Steno essentially abandoned science after his
conversion to Roman Catholicism in 1667, much to
the dismay of some of his scientific colleagues.
He was ordained as a priest in 1675. In 1677, he
became a titular bishop, and spent the rest of
his life ministering to the minority Roman
Catholic populations in northern Germany,
Denmark, and Norway.
Steno's principle of original horizontality
states that rock layers form in the horizontal
position, and any deviations from this position
are due to the rocks being disturbed later.
Nicola Steno Fossils
While examining the teeth of the shark, Steno was
struck by their resemblance to certain stony
objects, called glossopetrae or "tongue stones,"

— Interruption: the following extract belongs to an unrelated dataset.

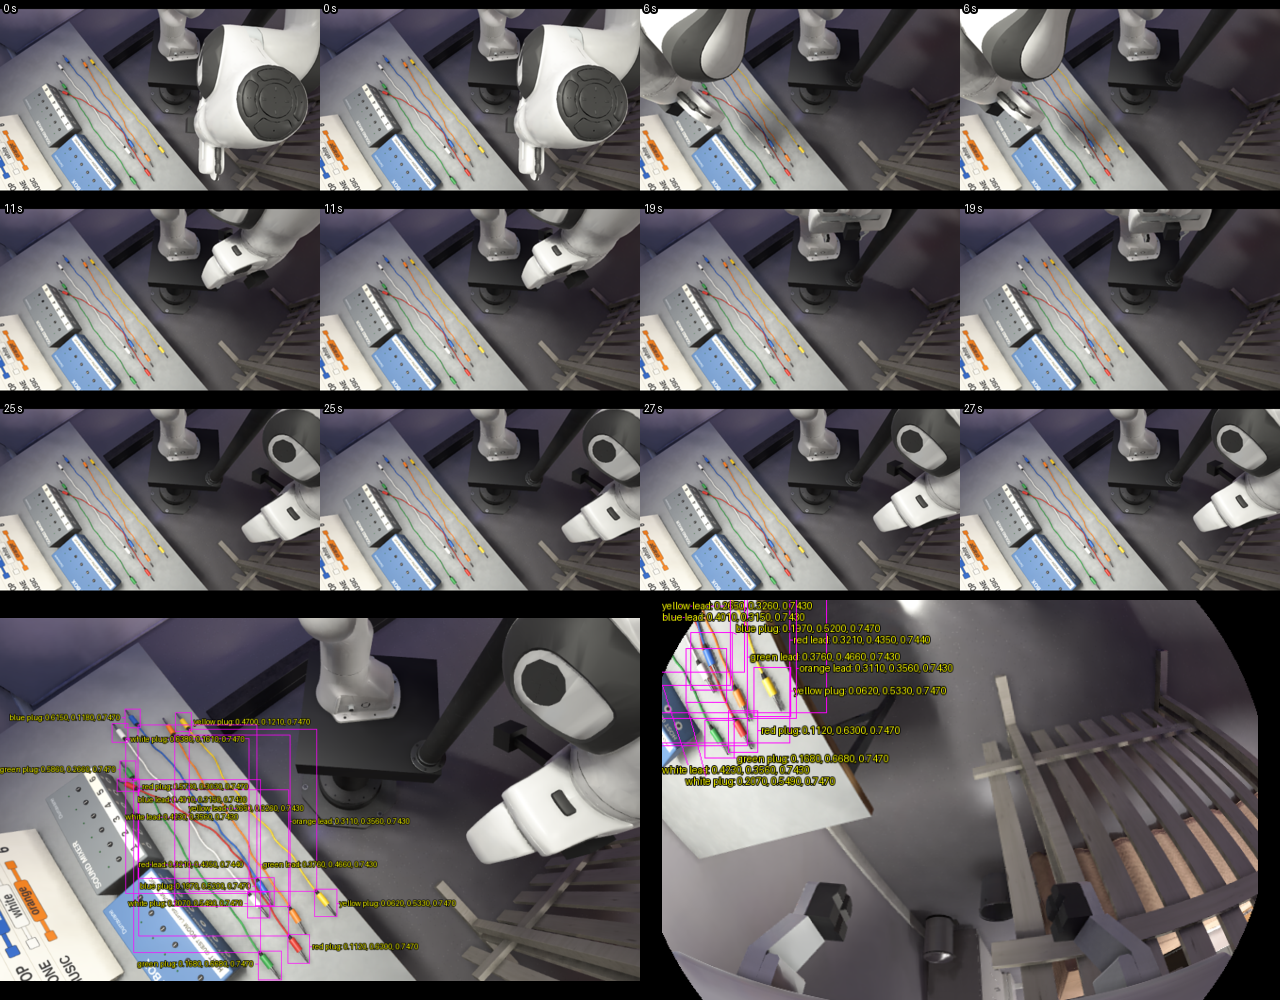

that were found in certain rocks. Ancient
authorities, such as the Roman author Pliny the
Elder, had suggested that these stones fell from
the sky or from the moon. Others were of the
opinion, also going back to ancient times, that
fossils naturally grew in the rocks. Steno's
contemporary Athanasius Kircher, for example,
attributed fossils to a "lapidifying virtue
diffused through the whole body of the geocosm."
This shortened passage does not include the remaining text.